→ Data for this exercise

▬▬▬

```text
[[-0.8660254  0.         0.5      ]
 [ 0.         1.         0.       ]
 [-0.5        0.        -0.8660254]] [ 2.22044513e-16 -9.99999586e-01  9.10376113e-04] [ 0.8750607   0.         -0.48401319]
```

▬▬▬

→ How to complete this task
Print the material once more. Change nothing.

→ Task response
```text
[[-0.8660254  0.         0.5      ]
 [ 0.         1.         0.       ]
 [-0.5        0.        -0.8660254]] [ 2.22044513e-16 -9.99999586e-01  9.10376113e-04] [ 0.8750607   0.         -0.48401319]
```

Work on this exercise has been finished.